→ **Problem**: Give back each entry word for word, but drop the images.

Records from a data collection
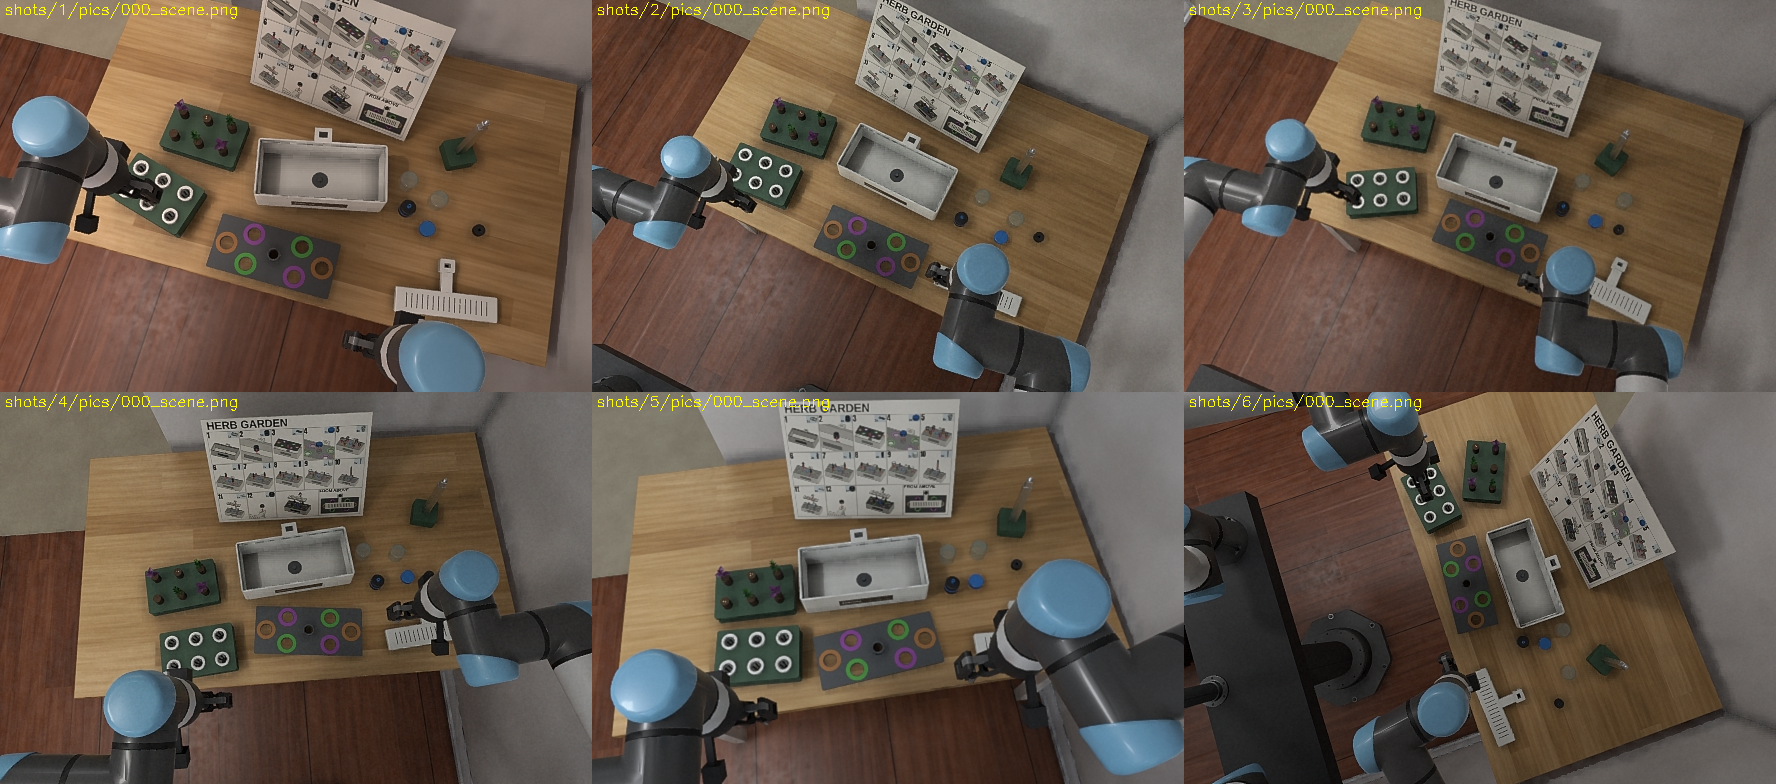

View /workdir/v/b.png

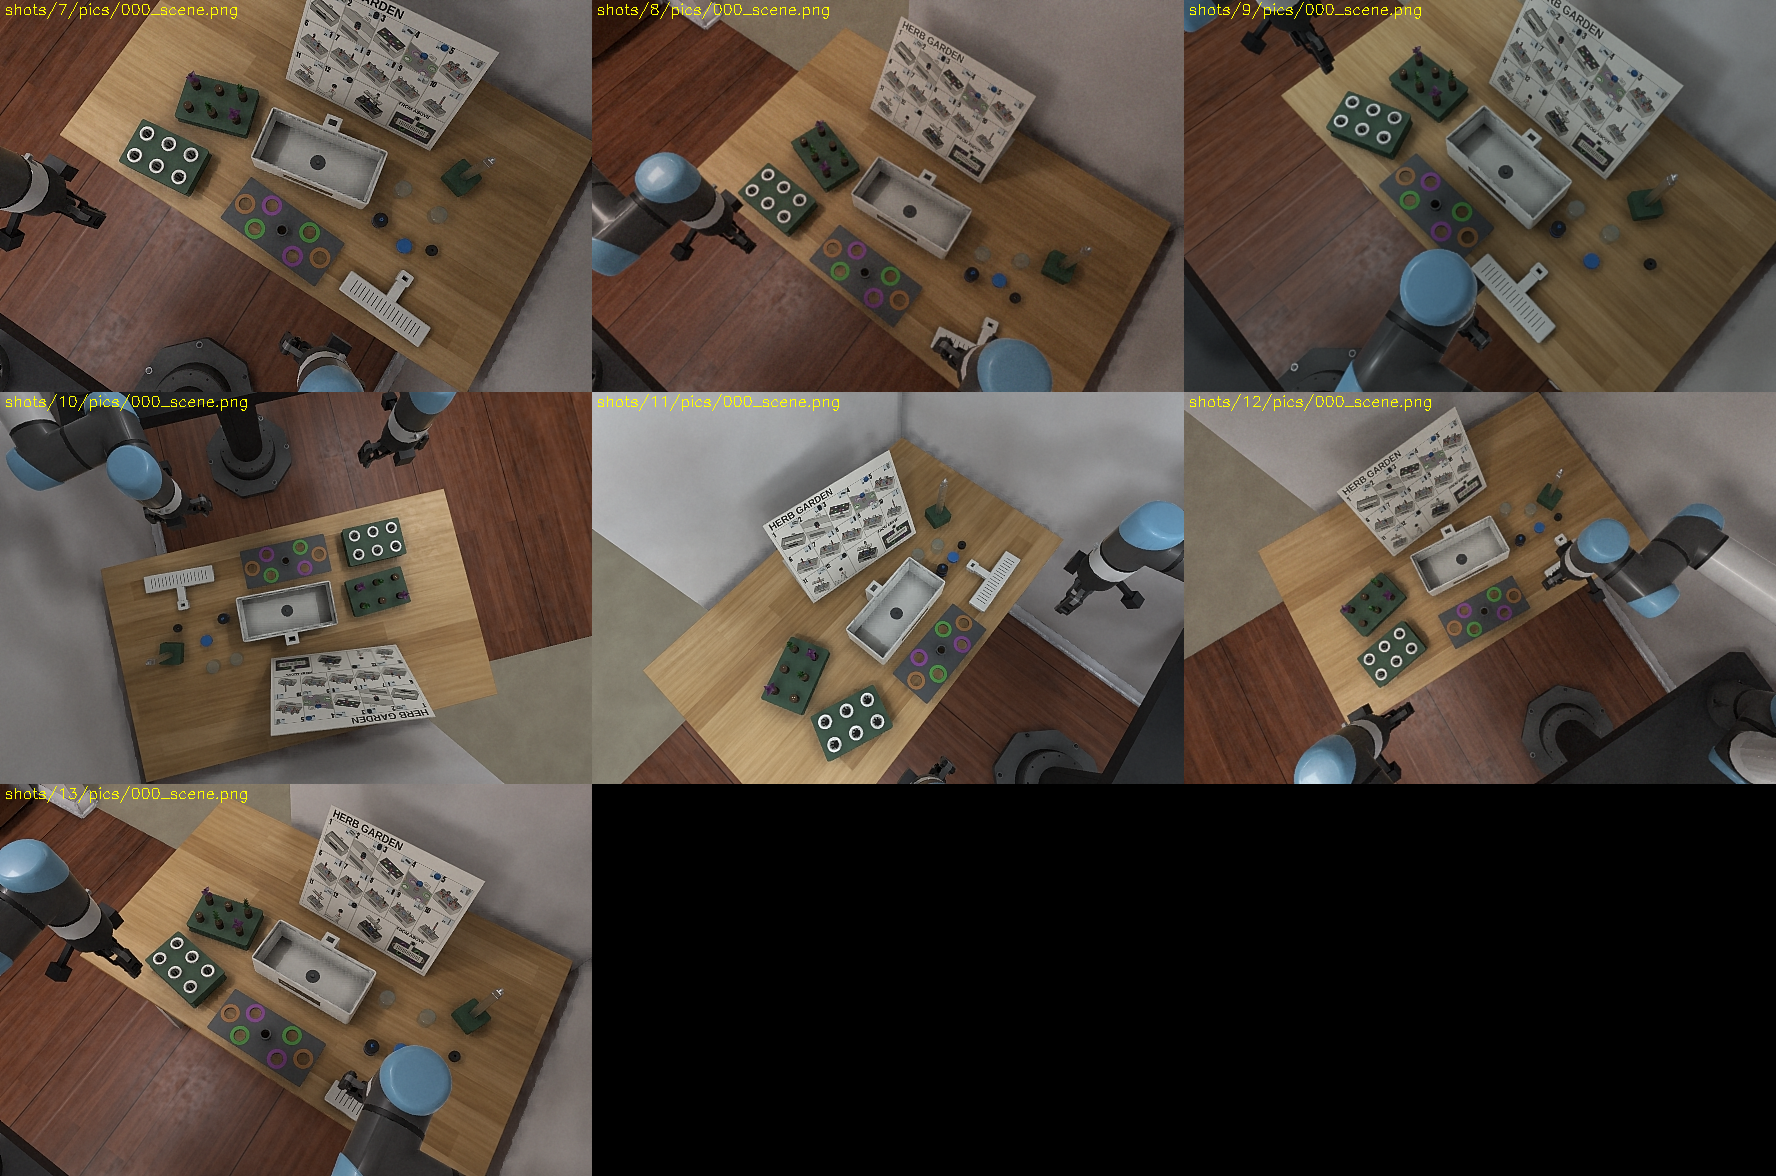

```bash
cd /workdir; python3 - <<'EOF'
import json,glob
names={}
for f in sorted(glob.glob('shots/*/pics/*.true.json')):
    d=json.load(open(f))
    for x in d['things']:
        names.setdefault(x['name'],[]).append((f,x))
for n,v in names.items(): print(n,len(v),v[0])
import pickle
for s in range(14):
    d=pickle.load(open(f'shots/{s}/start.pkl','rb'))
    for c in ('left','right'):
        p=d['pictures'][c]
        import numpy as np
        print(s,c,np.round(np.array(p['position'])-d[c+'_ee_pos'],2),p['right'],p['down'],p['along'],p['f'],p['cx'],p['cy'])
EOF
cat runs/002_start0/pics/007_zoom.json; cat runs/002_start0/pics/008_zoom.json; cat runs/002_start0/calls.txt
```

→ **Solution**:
View /workdir/v/b.png


```bash
cd /workdir; python3 - <<'EOF'
import json,glob
names={}
for f in sorted(glob.glob('shots/*/pics/*.true.json')):
    d=json.load(open(f))
    for x in d['things']:
        names.setdefault(x['name'],[]).append((f,x))
for n,v in names.items(): print(n,len(v),v[0])
import pickle
for s in range(14):
    d=pickle.load(open(f'shots/{s}/start.pkl','rb'))
    for c in ('left','right'):
        p=d['pictures'][c]
        import numpy as np
        print(s,c,np.round(np.array(p['position'])-d[c+'_ee_pos'],2),p['right'],p['down'],p['along'],p['f'],p['cx'],p['cy'])
EOF
cat runs/002_start0/pics/007_zoom.json; cat runs/002_start0/pics/008_zoom.json; cat runs/002_start0/calls.txt
```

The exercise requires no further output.